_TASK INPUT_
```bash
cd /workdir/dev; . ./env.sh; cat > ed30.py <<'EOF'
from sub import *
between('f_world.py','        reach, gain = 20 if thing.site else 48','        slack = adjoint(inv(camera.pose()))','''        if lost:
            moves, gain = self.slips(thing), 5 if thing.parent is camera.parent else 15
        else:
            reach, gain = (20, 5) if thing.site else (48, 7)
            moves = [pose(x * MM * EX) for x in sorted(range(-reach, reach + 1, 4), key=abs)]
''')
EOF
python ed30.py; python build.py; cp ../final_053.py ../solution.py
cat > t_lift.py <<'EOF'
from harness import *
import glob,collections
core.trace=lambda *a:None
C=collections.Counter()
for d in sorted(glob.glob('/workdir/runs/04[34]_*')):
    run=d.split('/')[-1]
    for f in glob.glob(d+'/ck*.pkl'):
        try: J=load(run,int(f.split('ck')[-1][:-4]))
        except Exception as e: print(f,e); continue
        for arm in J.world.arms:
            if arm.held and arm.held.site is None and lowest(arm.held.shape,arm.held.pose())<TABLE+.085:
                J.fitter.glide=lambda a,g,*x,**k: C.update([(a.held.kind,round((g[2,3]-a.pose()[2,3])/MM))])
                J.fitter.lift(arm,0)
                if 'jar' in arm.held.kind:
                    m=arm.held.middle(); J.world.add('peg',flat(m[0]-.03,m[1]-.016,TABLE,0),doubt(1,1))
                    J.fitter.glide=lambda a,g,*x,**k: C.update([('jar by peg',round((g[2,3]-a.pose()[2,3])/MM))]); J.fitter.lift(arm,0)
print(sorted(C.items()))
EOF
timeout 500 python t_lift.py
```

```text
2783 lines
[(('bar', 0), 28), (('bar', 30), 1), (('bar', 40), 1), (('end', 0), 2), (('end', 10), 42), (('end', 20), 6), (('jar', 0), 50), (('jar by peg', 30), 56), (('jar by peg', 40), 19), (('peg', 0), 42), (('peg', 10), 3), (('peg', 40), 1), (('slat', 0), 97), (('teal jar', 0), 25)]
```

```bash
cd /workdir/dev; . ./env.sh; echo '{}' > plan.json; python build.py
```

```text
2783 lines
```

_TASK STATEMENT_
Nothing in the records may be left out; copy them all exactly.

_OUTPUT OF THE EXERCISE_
```bash
cd /workdir/dev; . ./env.sh; cat > ed30.py <<'EOF'
from sub import *
between('f_world.py','        reach, gain = 20 if thing.site else 48','        slack = adjoint(inv(camera.pose()))','''        if lost:
            moves, gain = self.slips(thing), 5 if thing.parent is camera.parent else 15
        else:
            reach, gain = (20, 5) if thing.site else (48, 7)
            moves = [pose(x * MM * EX) for x in sorted(range(-reach, reach + 1, 4), key=abs)]
''')
EOF
python ed30.py; python build.py; cp ../final_053.py ../solution.py
cat > t_lift.py <<'EOF'
from harness import *
import glob,collections
core.trace=lambda *a:None
C=collections.Counter()
for d in sorted(glob.glob('/workdir/runs/04[34]_*')):
    run=d.split('/')[-1]
    for f in glob.glob(d+'/ck*.pkl'):
        try: J=load(run,int(f.split('ck')[-1][:-4]))
        except Exception as e: print(f,e); continue
        for arm in J.world.arms:
            if arm.held and arm.held.site is None and lowest(arm.held.shape,arm.held.pose())<TABLE+.085:
                J.fitter.glide=lambda a,g,*x,**k: C.update([(a.held.kind,round((g[2,3]-a.pose()[2,3])/MM))])
                J.fitter.lift(arm,0)
                if 'jar' in arm.held.kind:
                    m=arm.held.middle(); J.world.add('peg',flat(m[0]-.03,m[1]-.016,TABLE,0),doubt(1,1))
                    J.fitter.glide=lambda a,g,*x,**k: C.update([('jar by peg',round((g[2,3]-a.pose()[2,3])/MM))]); J.fitter.lift(arm,0)
print(sorted(C.items()))
EOF
timeout 500 python t_lift.py
```

```text
2783 lines
[(('bar', 0), 28), (('bar', 30), 1), (('bar', 40), 1), (('end', 0), 2), (('end', 10), 42), (('end', 20), 6), (('jar', 0), 50), (('jar by peg', 30), 56), (('jar by peg', 40), 19), (('peg', 0), 42), (('peg', 10), 3), (('peg', 40), 1), (('slat', 0), 97), (('teal jar', 0), 25)]
```

```bash
cd /workdir/dev; . ./env.sh; echo '{}' > plan.json; python build.py
```

```text
2783 lines
```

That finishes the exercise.